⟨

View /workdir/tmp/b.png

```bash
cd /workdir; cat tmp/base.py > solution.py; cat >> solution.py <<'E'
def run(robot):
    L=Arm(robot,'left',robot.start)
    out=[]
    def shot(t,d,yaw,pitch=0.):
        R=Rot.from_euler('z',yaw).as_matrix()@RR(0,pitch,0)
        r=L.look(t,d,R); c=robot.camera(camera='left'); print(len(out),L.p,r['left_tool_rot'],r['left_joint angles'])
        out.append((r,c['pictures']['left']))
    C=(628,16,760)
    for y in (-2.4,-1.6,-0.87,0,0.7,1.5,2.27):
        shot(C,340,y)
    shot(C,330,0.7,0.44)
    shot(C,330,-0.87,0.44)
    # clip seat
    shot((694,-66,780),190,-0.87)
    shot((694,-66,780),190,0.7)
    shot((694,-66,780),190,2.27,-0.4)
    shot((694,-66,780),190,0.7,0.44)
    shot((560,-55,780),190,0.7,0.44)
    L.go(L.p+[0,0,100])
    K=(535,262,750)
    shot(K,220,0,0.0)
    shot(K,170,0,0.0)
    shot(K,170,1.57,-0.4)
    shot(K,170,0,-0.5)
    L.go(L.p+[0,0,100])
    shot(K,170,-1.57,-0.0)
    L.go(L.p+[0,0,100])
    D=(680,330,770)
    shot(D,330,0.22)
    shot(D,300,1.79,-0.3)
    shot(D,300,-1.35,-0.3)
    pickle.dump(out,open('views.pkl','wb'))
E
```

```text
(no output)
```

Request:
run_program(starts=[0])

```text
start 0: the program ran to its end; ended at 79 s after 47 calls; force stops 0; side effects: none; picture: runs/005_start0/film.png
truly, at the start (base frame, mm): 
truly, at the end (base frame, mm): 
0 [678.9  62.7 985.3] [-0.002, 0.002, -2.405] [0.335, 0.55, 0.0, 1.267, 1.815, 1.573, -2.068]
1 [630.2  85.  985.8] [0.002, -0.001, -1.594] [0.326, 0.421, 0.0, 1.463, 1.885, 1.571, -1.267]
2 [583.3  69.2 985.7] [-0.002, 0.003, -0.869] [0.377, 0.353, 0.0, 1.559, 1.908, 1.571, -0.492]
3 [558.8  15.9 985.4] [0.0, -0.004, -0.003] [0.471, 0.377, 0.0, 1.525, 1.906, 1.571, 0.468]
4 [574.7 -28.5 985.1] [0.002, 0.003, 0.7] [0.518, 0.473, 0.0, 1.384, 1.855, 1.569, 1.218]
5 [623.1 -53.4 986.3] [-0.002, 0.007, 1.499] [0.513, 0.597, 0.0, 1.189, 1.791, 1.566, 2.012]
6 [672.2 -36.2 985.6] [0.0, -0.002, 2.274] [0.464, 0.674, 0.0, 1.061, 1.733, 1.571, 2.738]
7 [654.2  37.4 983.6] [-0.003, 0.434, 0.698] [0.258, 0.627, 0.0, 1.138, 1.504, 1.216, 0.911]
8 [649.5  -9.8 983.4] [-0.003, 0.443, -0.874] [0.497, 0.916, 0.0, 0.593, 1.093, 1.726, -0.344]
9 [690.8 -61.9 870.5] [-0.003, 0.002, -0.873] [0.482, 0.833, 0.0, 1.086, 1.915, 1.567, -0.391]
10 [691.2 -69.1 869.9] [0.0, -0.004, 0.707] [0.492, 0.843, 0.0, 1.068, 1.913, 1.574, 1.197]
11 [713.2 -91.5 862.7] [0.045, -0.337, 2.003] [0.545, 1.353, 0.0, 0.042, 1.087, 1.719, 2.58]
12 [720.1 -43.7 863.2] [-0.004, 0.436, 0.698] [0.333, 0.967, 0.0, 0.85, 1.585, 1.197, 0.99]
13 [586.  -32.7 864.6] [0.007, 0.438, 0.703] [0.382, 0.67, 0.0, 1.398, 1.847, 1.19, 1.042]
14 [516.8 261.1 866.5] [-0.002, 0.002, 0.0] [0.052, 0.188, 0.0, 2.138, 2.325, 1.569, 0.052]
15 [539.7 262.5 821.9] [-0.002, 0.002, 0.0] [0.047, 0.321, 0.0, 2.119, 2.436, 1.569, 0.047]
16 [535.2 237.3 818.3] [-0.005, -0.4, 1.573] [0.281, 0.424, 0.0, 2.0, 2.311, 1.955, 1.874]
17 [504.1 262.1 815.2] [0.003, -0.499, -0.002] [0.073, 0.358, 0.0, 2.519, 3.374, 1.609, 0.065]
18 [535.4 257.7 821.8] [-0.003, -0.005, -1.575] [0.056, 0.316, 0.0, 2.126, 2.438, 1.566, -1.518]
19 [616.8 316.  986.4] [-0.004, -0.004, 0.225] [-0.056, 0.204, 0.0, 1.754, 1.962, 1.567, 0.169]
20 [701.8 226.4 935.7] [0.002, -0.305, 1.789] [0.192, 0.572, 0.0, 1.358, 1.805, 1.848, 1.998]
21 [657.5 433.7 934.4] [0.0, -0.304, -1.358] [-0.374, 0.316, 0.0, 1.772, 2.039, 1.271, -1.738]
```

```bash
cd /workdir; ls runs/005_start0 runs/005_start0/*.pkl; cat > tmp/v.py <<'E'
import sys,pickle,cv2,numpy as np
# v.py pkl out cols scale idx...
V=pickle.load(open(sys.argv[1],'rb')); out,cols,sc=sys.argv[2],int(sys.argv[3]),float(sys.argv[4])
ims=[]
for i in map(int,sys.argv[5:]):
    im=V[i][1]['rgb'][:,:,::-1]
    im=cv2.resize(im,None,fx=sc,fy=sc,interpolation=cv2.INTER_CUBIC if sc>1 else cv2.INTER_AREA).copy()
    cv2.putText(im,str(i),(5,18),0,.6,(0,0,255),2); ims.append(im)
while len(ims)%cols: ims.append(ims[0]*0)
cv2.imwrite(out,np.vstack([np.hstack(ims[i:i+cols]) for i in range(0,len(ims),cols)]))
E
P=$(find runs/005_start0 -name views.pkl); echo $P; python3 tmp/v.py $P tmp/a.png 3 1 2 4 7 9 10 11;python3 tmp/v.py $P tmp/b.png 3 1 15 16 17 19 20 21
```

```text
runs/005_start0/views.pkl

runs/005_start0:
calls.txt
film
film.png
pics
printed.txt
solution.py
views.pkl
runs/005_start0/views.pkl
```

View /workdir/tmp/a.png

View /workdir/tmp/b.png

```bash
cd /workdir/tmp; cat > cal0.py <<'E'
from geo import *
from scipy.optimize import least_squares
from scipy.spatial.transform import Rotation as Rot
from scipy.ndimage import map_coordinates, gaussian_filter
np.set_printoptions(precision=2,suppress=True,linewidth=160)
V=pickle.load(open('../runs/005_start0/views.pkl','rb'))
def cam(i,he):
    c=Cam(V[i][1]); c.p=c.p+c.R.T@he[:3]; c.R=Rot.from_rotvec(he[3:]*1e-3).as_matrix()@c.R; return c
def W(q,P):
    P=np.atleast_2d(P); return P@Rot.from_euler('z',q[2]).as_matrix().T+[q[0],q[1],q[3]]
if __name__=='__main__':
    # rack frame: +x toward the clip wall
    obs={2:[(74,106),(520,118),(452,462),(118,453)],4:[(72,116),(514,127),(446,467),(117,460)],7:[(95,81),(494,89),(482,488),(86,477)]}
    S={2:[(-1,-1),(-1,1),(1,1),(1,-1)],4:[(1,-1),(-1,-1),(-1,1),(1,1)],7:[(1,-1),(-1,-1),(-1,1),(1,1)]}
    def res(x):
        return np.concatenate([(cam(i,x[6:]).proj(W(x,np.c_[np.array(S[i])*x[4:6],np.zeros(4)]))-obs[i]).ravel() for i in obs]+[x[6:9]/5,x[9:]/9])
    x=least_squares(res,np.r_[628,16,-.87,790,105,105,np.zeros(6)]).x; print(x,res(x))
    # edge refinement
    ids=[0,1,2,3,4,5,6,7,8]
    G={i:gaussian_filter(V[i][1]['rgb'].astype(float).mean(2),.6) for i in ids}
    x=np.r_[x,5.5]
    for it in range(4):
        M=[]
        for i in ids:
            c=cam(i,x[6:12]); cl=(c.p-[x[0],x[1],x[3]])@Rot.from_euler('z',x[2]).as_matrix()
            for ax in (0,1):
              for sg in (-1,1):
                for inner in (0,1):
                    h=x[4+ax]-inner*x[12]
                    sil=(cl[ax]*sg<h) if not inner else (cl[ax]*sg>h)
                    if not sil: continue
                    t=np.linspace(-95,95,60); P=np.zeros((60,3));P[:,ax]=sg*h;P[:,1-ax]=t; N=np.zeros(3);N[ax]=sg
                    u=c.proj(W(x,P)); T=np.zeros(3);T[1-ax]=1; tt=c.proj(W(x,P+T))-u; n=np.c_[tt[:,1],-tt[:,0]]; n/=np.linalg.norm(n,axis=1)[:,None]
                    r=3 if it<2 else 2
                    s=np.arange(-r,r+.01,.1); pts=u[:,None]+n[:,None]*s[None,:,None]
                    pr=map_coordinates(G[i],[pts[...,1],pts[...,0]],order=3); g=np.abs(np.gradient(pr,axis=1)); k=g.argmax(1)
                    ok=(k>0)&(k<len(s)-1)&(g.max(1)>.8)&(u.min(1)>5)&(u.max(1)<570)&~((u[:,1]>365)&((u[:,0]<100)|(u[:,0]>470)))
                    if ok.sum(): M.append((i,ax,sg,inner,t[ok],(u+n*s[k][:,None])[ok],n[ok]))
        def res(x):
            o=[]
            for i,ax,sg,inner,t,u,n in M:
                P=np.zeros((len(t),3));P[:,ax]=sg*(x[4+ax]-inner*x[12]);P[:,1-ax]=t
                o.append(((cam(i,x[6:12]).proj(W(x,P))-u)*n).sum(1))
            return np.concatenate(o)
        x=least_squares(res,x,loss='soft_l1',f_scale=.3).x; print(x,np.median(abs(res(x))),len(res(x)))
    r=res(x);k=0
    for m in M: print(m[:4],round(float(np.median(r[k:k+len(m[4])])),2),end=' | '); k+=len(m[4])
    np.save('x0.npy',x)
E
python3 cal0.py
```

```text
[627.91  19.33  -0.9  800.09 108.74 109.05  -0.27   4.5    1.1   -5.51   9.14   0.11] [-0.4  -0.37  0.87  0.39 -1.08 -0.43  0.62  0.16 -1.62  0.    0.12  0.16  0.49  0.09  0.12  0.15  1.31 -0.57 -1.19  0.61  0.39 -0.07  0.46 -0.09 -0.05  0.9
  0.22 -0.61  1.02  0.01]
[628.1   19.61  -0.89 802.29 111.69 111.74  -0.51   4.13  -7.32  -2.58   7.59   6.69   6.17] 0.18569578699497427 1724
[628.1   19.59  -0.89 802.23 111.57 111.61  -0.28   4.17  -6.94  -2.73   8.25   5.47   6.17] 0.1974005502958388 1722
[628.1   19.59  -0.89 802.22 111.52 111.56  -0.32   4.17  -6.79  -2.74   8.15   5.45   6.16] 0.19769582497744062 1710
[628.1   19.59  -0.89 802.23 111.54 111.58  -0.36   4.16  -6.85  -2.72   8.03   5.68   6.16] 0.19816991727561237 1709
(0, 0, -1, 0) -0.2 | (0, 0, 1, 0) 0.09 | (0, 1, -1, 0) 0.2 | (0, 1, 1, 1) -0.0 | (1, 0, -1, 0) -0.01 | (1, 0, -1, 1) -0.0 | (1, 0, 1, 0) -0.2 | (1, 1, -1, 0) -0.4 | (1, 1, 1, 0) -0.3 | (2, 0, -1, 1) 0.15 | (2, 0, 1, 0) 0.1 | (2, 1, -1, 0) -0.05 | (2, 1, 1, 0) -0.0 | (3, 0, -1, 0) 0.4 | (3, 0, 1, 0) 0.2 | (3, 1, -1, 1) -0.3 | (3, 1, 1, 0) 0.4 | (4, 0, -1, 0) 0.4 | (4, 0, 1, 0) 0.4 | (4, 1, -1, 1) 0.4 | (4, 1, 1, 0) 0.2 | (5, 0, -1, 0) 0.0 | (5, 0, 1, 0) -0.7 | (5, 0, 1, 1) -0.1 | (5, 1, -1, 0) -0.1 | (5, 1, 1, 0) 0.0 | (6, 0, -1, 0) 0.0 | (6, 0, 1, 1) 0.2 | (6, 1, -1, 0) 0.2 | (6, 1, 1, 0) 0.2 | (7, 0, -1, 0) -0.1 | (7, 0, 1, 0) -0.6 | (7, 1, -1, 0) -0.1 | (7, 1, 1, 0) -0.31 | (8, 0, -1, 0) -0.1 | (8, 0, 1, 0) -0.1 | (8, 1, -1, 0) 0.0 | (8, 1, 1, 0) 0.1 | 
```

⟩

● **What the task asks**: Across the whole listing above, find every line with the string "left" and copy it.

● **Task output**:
    L=Arm(robot,'left',robot.start)
        r=L.look(t,d,R); c=robot.camera(camera='left'); print(len(out),L.p,r['left_tool_rot'],r['left_joint angles'])
        out.append((r,c['pictures']['left']))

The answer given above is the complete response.